The cochlear implant is an electronic device designed to help patients with severe and deep hypo-acusis who get very little or no benefit from conventional hearing aids. Patients who use them can detect environmental sounds, most of them are able to understand language with no need of lip-reading, and some of them can even use the phone.
This device is composed of an inner part, implanted surgically, and an outer part. In the inner part we mainly find the stimulus generator and an electrodes-bearing guide inserted all along the cochlea. The outer part is mainly composed of a microphone, a voice processor and a battery unit. So, the signal received by the microphone can be analysed by the voice processor, which determines the instant in which electrodes should be activated as well as the level of the stimulus.
The voice processor in the implant should be specifically programmed for each patient.

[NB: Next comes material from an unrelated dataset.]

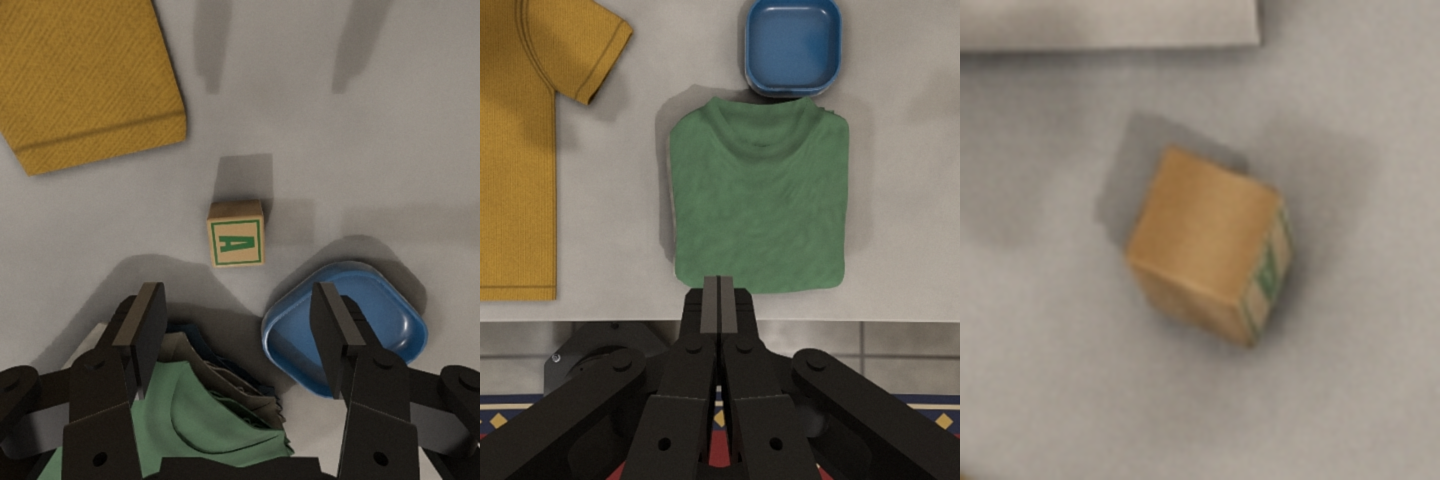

In order to do so, a programmer performs some subjective tests on the patient. Carrying out this task can get especially hard with children or non-co-operative patients, whose interaction with the programmer is limited or void. So, the search for an objective measurement which provides the automatic programming for the cochlear implant is one of the main research lines opened by the manufacturers. The Compound Action Potential is included in this aim.
The author of this work, Isaac Manuel Álvarez Ruiz, stated that "the major difficulty in the recording and processing of the Compound Action Potential is the stimulation device, insomuch that the stimulation signal interferes in time and frequency with the recalled potential that is meant to be observed". In his thesis, an algorithm has been developed to allow an evaluation of the quality of a Compound Action Potential recording. "This method lets us compare the most commonly used techniques in bibliography, as well as to develop new and improved techniques to reduce the stimulation device", pointed out the researcher.
The first task at the time of programming the cochlear implant is to decide which electrodes should be activated and subsequently, establish parameters for each one. So, this research has analysed the relation between the Compound Action Potential and the cochlear implant voice processor programming map.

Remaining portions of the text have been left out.